Publié le 6 avril 2023 par : M. Bazin.
À la fin de l’alinéa 4, substituer aux mots :
« les petits‑enfants et leurs descendants ne sont pas tenus à cette obligation »
les mots :
« le montant de l’aide fournie par les petits‑enfants et leurs descendants ne peut être supérieur à un montant fixé par décret ».
L’article 9 de cette proposition de loi entend, de façon louable et compréhensible, préserver le pouvoir d’achat des plus jeunes générations. Il s’agit d’un objectif largement partagé.
Cependant, l’adoption de cet article prévoyant que « les petits-enfants et leurs descendants sont dispensés de fournir cette aide à leurs grands-parents » créerait une grave inégalité pouvant déstabiliser notre Code civil, viendrait grever les finances publiques et contribuerait à accroître l’isolement de nos ainés en ne respectant pas le principe de solidarité intergénérationnelle et intra-familiale.
Premièrement, si l’article 205 de notre Code civil dispose que « les enfants doivent des aliments à leurs père et mère ou autres ascendants qui sont dans le besoin », une telle obligation ne se comprend qu’à la lumière de l’article 207 du même Code disposant que « les obligations résultant de ces dispositions sont réciproques ».
Cette logique de réciprocité entre les ascendants et les descendants induit par exemple que des grands-parents puissent être amenés à verser une aide financière à leurs petits-enfants en cas de défaillance des parents.
Or, si les dispositions de cet article 9 entendent exonérer les descendants de leurs obligations vis-à-vis de leurs ascendants, elles le font de manière unilatérale puisqu’aucune exonération n’est prévue pour les ascendants. Concrètement, les grands-parents seront donc toujours tenus d’aider leurs petits-enfants mais ces derniers n’auront plus d’obligations en retour.

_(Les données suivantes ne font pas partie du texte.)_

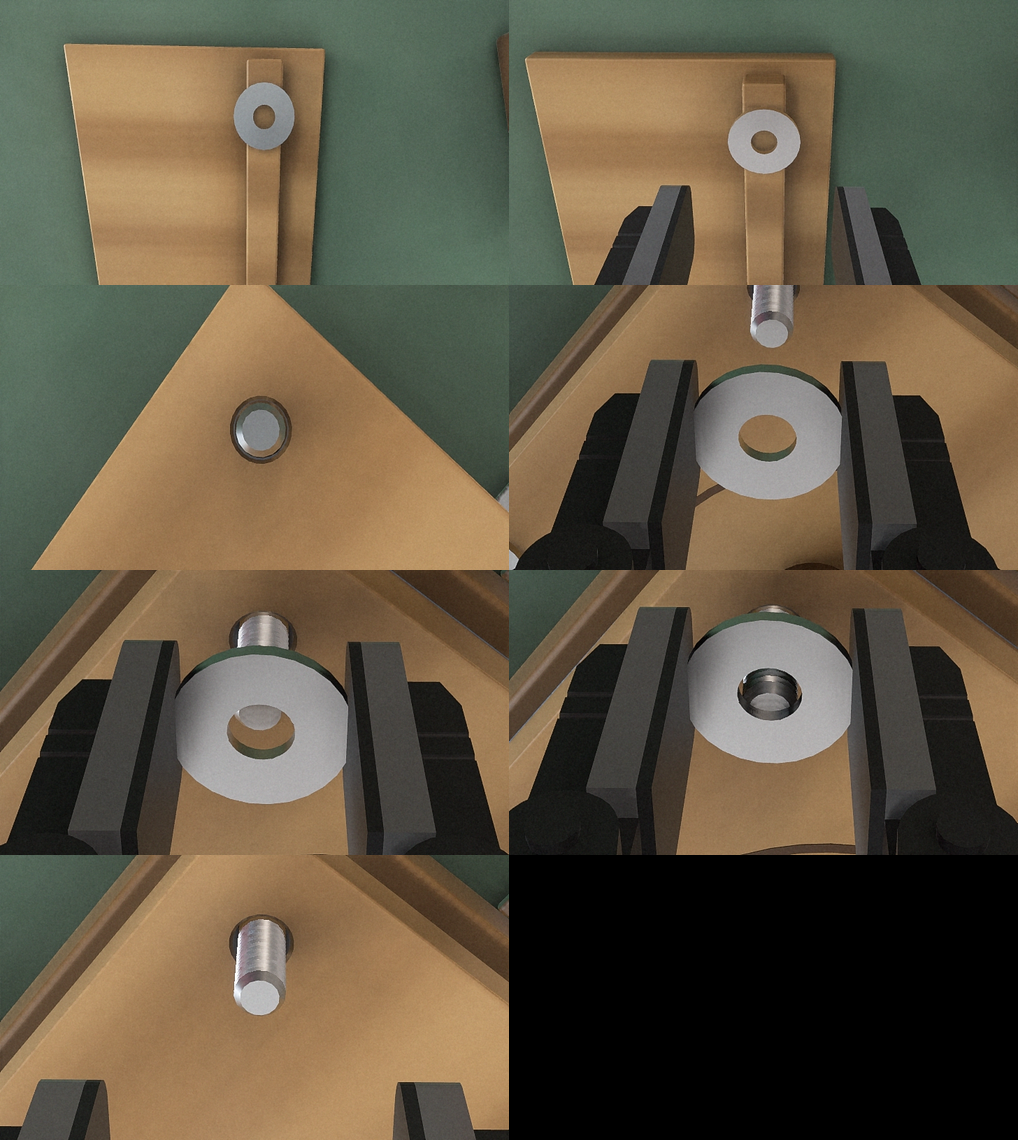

Dès lors, ces dispositions introduisent une rupture de réciprocité créant des obligations inégales et inéquitables entre les générations. Le principe d’égalité doit donc nous conduire à les rejeter.
Deuxièmement, en dispensant les petits-enfants et les descendants de l’obligation de verser une aide, cet article 9 va entrainer une augmentation mécanique des sommes perçues via l’aide sociale à l’hébergement puisque la « part » des petits-enfants et des descendants jusque-là déduite par le département du montant de l’aide ne le sera plus.
Cela ne sera pas sans conséquence sur les finances des conseils départementaux à moins que la solidarité nationale ne vienne compenser cette charge. Or cette proposition de loi fait l’impasse sur la question des moyens pour financer la dépendance.
L’alternative pour les départements, afin de maintenir un niveau de dépenses stable, pourrait être d’augmenter le montant de la « part » des enfants afin de compenser le retrait des autres descendants. Une telle option ne semble pas plus souhaitable alors que tous nos compatriotes sont durement touchés par l’inflation.
Ainsi, l’objectif de maintien d’une prise en charge équitable et soutenable de ces dépenses sociales, ne reposant ni uniquement sur la collectivité ni uniquement sur la première génération de descendants, doit également nous conduire à rejeter l’évolution proposée.
Enfin, il est important de maintenir dans notre droit des obligations concrètes entre les générations. L’affirmation d’une solidarité intergénérationnelle au sein de la famille, telle qu’elle existe dans notre Code civil depuis plus de deux siècles, doit être maintenue afin d’éviter que se développe une indifférence entre les générations et au sein de la famille. Ne plus reconnaître des devoirs, notamment financiers, entre les plus jeunes et les plus anciens, c’est contribuer à l’isolement de ces derniers, ce que nous voulons tous éviter.
Cet article 9, à retravailler, met en évidence la nécessité et l’urgence d’une loi grand âge afin de se donner les moyens d’accompagner le vieillissement de la population et la perte d’autonomie de nos aînés qui peut parfois y être liée.
Si sa motivation est partagée, il conviendrait sans doute mieux de réfléchir à un plafonnement homogène sur le territoire nationale (puisqu’il s’agit de solidarité nationale) de la contribution des descendants afin d’allier solidarité intergénérationnelle et poids financier soutenable pour les jeunes actifs.
Pour toutes ces raisons, l’objet de cet amendement est de proposer une nouvelle rédaction de cet article.
Concrètement, cet amendement propose que s’agissant de l’aide sociale à l’hébergement aux personnes âgées mentionnée à l’article L. 231‑4 du présent code, le montant de l’aide fournie par les petits‑enfants et leurs descendants ne peut être supérieure à un montant fixé par décret du ministère des Solidarités, de l’Autonomie et des Personnes handicapées.